On the afternoon of November 29, the National Assembly passed the draft Law amending and supplementing a number of articles of the Law on Planning, the Law on Investment, the Law on Investment under the public-private partnership model and the Law on Bidding.
The Law takes effect from January 15, 2025, except for the implementation of BT projects paid by land funds and BT contracts paid by the state budget, which will take effect from July 1, 2025.

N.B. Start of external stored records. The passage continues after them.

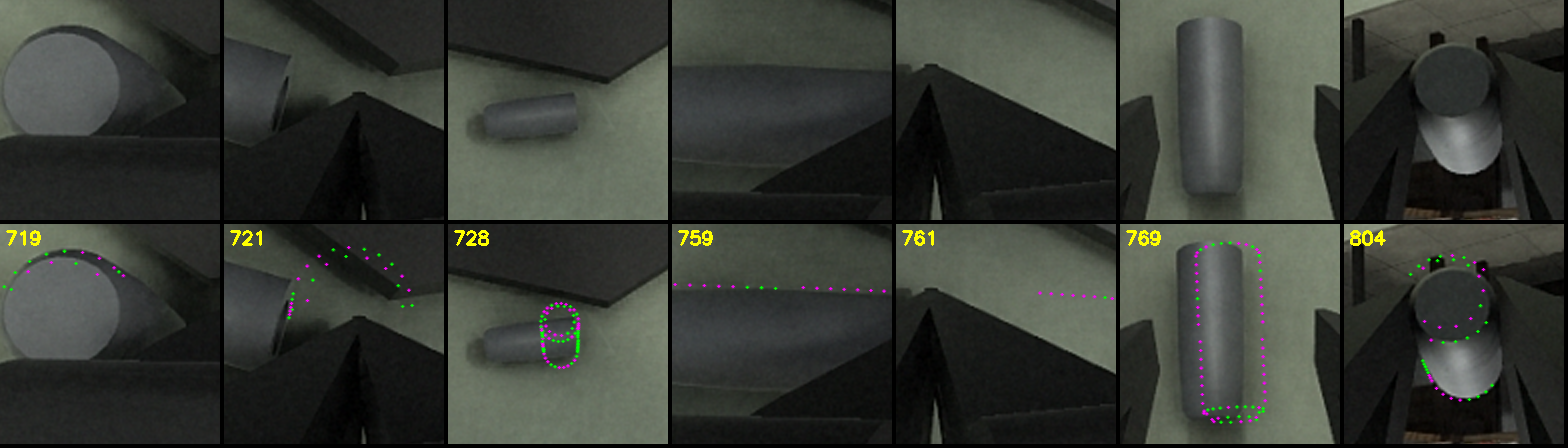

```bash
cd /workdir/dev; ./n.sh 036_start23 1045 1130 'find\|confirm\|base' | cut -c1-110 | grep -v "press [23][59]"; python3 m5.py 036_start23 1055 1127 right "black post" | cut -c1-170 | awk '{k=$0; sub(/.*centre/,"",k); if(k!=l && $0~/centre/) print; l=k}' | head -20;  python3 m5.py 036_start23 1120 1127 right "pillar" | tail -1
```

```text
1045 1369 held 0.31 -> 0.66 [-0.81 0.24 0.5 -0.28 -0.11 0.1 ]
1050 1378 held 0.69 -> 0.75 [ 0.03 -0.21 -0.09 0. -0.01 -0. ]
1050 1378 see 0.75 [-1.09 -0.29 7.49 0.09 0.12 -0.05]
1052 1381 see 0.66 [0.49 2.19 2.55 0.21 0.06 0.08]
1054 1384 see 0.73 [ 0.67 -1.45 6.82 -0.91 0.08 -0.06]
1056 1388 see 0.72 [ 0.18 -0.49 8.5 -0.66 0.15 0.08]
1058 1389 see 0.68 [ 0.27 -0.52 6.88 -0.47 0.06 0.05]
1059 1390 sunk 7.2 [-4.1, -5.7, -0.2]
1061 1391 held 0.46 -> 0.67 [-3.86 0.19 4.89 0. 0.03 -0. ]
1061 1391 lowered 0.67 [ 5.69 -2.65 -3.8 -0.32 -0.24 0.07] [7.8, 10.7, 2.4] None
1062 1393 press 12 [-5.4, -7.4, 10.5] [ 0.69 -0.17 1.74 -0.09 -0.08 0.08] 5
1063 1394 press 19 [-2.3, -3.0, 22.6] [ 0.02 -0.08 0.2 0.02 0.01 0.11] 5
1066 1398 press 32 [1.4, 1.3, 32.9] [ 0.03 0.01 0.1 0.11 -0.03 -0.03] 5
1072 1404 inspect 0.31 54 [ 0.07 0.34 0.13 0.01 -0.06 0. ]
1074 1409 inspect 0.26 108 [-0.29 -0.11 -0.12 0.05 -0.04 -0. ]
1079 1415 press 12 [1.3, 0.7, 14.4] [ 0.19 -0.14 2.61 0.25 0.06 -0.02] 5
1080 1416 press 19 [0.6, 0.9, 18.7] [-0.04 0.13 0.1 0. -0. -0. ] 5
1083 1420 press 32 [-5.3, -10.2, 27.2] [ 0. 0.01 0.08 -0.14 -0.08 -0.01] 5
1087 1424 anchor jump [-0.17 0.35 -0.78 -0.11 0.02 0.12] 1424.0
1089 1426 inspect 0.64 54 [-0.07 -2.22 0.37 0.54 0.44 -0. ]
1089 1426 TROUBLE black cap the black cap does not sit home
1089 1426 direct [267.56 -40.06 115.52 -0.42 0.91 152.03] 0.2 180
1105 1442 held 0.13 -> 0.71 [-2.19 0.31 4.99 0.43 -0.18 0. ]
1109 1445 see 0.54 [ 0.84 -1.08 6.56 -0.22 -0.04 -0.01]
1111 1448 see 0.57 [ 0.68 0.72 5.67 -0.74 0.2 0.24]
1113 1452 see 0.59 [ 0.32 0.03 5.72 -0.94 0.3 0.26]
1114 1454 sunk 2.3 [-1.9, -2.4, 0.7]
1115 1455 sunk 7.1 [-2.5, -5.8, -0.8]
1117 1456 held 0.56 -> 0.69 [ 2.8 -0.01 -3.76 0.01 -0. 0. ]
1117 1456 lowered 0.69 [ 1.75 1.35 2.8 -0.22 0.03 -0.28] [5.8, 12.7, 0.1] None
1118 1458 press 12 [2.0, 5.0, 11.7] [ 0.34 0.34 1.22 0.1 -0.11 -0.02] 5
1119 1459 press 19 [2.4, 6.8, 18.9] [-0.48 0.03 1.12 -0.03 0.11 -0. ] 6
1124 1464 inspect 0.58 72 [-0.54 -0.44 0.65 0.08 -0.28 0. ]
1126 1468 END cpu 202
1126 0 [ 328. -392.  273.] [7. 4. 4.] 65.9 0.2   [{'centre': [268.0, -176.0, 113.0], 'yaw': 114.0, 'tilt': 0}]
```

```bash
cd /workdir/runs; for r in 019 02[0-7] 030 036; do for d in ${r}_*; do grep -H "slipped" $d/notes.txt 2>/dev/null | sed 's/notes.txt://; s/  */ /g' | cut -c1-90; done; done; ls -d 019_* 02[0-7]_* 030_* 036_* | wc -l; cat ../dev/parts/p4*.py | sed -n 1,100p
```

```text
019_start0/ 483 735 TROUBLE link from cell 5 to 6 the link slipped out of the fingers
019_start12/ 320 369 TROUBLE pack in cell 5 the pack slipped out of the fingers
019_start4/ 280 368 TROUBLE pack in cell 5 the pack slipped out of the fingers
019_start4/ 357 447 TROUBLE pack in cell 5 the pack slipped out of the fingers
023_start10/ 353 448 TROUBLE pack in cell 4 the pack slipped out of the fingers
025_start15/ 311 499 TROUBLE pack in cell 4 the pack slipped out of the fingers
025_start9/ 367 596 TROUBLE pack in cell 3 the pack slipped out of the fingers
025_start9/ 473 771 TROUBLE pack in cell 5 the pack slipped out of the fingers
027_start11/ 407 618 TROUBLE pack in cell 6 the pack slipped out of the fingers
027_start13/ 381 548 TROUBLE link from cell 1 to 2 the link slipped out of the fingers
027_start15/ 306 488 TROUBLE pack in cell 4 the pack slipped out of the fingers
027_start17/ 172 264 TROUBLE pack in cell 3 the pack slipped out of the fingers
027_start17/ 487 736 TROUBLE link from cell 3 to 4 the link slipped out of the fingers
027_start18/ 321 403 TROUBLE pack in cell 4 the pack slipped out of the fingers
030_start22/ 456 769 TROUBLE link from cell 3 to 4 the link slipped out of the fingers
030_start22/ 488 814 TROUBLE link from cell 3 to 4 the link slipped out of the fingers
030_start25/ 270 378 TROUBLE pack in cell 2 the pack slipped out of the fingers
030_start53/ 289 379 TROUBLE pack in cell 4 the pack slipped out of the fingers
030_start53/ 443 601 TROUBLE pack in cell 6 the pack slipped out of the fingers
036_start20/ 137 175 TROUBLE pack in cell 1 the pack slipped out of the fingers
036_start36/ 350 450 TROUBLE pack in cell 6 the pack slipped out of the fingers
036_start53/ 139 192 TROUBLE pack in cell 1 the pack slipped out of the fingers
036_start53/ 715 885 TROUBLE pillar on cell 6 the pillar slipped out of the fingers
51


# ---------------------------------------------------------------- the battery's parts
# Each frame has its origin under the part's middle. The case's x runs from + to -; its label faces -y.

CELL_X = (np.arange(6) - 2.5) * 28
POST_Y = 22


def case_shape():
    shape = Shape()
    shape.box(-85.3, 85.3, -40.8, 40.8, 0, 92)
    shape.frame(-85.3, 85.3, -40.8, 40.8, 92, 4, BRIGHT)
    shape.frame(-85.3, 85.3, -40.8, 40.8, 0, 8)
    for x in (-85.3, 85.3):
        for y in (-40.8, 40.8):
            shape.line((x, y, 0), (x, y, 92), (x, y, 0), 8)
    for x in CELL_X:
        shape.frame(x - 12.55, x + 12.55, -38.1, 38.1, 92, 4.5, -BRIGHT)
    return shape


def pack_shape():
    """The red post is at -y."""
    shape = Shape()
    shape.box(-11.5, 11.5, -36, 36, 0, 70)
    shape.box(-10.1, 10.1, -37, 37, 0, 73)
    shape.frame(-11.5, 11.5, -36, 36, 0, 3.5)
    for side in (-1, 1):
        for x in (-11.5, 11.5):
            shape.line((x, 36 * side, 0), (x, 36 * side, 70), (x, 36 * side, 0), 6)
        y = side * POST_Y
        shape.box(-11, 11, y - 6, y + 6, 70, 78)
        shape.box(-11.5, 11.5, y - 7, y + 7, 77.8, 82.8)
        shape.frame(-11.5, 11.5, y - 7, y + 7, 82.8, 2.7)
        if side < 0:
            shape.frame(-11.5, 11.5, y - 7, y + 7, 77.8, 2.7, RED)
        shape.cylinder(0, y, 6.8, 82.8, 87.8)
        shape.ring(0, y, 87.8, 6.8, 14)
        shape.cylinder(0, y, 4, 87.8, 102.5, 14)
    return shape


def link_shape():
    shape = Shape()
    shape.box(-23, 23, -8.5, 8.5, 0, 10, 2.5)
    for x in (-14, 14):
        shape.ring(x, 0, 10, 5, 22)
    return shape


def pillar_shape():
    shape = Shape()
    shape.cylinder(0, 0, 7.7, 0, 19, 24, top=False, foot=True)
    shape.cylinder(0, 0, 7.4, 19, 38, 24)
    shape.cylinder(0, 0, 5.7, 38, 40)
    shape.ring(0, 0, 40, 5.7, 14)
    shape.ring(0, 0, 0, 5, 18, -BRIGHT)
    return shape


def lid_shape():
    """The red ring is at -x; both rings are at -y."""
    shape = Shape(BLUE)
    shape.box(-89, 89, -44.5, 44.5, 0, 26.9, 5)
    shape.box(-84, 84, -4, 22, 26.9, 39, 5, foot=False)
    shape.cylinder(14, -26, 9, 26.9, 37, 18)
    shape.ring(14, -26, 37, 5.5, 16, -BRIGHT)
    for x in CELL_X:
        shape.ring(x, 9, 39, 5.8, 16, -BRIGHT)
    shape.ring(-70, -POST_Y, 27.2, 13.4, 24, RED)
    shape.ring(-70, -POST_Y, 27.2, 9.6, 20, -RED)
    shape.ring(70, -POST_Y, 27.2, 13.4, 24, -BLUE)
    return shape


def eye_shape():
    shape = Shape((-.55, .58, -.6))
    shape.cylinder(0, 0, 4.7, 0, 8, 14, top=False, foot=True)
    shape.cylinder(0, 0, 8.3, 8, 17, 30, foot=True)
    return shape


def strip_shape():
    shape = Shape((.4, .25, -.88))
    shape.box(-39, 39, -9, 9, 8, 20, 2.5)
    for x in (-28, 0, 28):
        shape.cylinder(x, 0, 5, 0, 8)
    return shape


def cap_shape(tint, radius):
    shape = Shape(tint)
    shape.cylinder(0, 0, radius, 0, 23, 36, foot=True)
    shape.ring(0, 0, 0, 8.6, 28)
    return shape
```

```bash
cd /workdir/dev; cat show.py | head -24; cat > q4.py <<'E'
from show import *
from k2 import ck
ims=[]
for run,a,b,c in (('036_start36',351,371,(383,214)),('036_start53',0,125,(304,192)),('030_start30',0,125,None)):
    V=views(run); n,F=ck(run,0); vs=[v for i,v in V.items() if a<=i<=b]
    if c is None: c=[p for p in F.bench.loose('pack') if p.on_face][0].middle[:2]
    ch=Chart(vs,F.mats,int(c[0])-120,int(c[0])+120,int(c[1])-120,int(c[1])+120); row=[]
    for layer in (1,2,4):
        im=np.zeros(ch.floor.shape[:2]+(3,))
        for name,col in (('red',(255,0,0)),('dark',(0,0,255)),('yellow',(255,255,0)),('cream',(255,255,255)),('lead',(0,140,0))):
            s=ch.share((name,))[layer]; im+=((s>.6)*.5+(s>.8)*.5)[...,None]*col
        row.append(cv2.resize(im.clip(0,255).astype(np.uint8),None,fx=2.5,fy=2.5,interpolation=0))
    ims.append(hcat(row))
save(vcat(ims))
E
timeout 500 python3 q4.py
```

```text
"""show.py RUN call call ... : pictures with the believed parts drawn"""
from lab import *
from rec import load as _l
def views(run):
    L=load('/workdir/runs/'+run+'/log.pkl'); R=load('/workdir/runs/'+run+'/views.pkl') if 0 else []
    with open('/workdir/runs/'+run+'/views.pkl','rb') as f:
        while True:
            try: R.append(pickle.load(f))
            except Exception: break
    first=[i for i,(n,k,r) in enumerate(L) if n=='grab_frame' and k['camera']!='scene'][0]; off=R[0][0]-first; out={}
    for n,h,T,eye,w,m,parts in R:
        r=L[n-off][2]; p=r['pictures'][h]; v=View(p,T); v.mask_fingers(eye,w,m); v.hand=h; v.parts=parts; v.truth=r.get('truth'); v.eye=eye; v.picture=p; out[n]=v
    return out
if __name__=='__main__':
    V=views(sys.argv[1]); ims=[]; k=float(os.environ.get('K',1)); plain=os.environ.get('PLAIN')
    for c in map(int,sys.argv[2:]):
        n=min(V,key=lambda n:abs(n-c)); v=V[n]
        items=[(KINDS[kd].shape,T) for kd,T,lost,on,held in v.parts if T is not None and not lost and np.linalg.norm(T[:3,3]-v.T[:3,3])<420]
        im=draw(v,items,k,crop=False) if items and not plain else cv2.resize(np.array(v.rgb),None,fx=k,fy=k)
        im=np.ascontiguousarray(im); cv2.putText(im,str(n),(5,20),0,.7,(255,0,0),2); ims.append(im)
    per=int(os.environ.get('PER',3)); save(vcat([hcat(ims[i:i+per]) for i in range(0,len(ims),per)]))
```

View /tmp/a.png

In the report on reception and explanation, Chairman of the National Assembly's Economic Committee Vu Hong Thanh said that the Investment Law has been revised in the direction of simplifying detailed contents on documents and procedures, retaining only necessary principles and specific contents.
In particular, by amending and supplementing a number of articles of the Law on Investment under the form of public-private partnership (PPP), the Government will restart projects under the BT contract mechanism.
The National Assembly Standing Committee believes that currently, BT contracts have been piloted with different regulations on fields, project scale and payment methods, but have not been fully and thoroughly summarized and evaluated. Therefore, there is not enough basis to legalize the regulations on mechanisms, order and procedures of BT contracts in the draft law.
To create a legal basis for implementing the BT contract mechanism and absorb the opinions of National Assembly deputies, the draft law only stipulates the basic principles on payment mechanisms for investors for 3 forms.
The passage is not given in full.